After earning his Ph.D. in 2010, Navlakha moved on to Carnegie Mellon University as a postdoc. It was there that he began to look deeper into biological systems and their problem-solving mechanisms. And he wondered what computer science could learn from biology. It’s a question he continued to explore in his research at Carnegie Mellon, then as an assistant professor at the Salk Institute for Biological Studies in San Diego after that.
“It gave me this purpose, I could really be a voice to plants and insects and understand them from a more computational and algorithmic perspective,” Navlakha said. “It broadened my interest in biology because I think all of biology is computing.”
By 2019, Navlakha had returned to the East Coast, settled down with his wife, a physician at Memorial Sloan Kettering in New York, and accepted a position as an associate professor at Cold Spring Harbor Laboratory, where his research continues to unravel algorithms in nature and their potential applications.
“One of our studies is looking at neuroscience and neural circuits as inspiration for new machine learning algorithms.
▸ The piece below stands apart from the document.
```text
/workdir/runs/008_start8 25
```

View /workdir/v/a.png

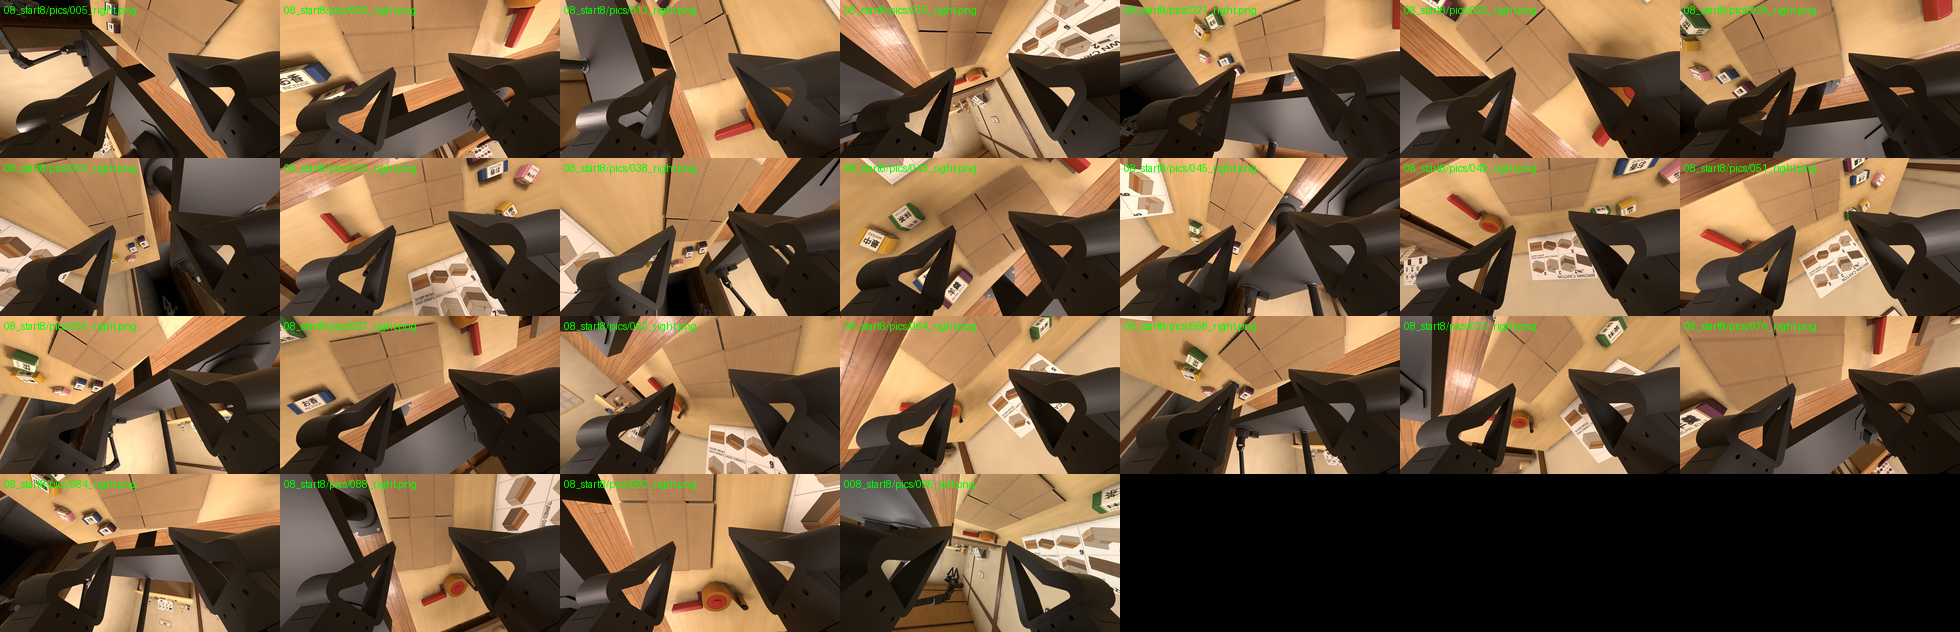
In another study, we’re looking at ways plants form 3D branching structures and using them as inspiration for building geometric networks for various engineering problems,” Navlakha explained. “Recently we’ve been thinking about the immune system, basically the firewall that detects and keeps away pathogens and viruses, and we’re trying to understand the algorithms that make that happen.”
Plants, insects and algorithmic solutions
By studying plants, insects and more, Navlakha learned that sometimes the smallest biological systems can yield big answers to challenging problems in computer science. For example, he discovered that fruit flies can teach us a thing or two about search engines and how to make them more efficient. He found that these tiny insects have a unique system that allows them to sort good food odors from bad ones by comparing them to smells they’ve encountered before.
“We studied the neural circuits in the fruit fly brain and discovered a new algorithm for doing this type of similarity search,“ Navlakha explained. “A lot of people took the basic algorithm we published and improved on it, and today they’re using these algorithms for similarity searches for medical images and things like that.”
For Navlakha, this work at the intersection of biology and computer science is part of a much bigger mission, one he hopes to pursue for many years to come.
“I want to publish an encyclopedia of algorithms that support life,” he explained. “I think I would die happy if I could do that, identify all these natural algorithms that have evolved in the immune system, in plants, in the brain, and other systems. It’s much more than any single lab can do, but I hope to at least contribute to it.”